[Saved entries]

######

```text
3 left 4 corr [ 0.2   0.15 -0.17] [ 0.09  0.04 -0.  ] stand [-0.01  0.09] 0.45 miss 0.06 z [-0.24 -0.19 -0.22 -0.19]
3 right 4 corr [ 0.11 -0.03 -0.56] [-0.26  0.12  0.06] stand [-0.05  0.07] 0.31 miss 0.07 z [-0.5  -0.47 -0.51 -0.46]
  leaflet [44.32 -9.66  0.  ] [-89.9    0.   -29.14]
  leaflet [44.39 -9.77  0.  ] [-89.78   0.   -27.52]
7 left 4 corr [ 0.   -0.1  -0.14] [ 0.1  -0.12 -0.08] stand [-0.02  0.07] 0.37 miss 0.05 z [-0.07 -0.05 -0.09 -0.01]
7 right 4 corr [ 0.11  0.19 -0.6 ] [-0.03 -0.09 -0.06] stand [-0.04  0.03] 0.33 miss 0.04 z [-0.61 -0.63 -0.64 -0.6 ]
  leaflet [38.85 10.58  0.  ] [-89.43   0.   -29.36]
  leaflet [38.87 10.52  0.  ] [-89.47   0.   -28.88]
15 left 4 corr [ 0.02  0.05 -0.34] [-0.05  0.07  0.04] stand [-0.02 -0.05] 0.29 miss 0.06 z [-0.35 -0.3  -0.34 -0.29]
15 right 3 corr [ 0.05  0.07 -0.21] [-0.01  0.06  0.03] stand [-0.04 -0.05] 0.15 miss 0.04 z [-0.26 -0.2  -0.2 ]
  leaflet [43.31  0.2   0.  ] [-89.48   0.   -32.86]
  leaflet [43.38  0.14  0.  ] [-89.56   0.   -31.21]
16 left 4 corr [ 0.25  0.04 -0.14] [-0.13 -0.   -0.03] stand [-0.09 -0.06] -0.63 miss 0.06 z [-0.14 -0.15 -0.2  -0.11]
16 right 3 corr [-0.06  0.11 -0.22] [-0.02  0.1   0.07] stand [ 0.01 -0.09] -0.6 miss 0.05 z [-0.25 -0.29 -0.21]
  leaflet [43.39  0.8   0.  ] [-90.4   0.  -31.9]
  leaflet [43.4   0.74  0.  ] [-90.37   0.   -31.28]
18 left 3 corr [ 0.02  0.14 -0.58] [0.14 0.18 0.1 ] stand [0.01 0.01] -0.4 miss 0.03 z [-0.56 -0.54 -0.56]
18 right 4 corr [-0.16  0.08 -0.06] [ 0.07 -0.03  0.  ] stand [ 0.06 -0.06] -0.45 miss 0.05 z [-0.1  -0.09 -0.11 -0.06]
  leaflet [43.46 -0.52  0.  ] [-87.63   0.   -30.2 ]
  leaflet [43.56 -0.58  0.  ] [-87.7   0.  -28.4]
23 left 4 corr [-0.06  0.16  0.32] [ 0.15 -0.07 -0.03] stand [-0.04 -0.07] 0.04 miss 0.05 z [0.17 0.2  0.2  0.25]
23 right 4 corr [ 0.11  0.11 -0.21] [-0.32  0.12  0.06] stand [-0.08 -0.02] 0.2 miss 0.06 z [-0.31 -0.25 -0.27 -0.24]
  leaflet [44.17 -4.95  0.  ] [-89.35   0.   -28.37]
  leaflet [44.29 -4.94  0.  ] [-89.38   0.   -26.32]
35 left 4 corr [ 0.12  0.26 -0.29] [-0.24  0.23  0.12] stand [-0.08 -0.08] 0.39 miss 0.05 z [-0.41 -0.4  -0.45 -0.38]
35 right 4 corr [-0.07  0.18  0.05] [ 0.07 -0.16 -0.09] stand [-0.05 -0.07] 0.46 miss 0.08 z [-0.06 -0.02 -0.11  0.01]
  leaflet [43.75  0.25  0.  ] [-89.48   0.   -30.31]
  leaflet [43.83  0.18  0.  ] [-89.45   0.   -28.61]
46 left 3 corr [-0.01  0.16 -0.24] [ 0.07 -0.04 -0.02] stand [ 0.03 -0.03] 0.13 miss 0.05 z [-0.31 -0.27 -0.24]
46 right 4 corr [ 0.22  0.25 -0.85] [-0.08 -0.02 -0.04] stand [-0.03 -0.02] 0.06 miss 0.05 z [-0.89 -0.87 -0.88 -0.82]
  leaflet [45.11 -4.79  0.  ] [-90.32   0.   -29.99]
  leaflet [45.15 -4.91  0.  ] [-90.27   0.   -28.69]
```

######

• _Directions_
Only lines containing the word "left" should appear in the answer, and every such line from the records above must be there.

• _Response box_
3 left 4 corr [ 0.2   0.15 -0.17] [ 0.09  0.04 -0.  ] stand [-0.01  0.09] 0.45 miss 0.06 z [-0.24 -0.19 -0.22 -0.19]
7 left 4 corr [ 0.   -0.1  -0.14] [ 0.1  -0.12 -0.08] stand [-0.02  0.07] 0.37 miss 0.05 z [-0.07 -0.05 -0.09 -0.01]
15 left 4 corr [ 0.02  0.05 -0.34] [-0.05  0.07  0.04] stand [-0.02 -0.05] 0.29 miss 0.06 z [-0.35 -0.3  -0.34 -0.29]
16 left 4 corr [ 0.25  0.04 -0.14] [-0.13 -0.   -0.03] stand [-0.09 -0.06] -0.63 miss 0.06 z [-0.14 -0.15 -0.2  -0.11]
18 left 3 corr [ 0.02  0.14 -0.58] [0.14 0.18 0.1 ] stand [0.01 0.01] -0.4 miss 0.03 z [-0.56 -0.54 -0.56]
23 left 4 corr [-0.06  0.16  0.32] [ 0.15 -0.07 -0.03] stand [-0.04 -0.07] 0.04 miss 0.05 z [0.17 0.2  0.2  0.25]
35 left 4 corr [ 0.12  0.26 -0.29] [-0.24  0.23  0.12] stand [-0.08 -0.08] 0.39 miss 0.05 z [-0.41 -0.4  -0.45 -0.38]
46 left 3 corr [-0.01  0.16 -0.24] [ 0.07 -0.04 -0.02] stand [ 0.03 -0.03] 0.13 miss 0.05 z [-0.31 -0.27 -0.24]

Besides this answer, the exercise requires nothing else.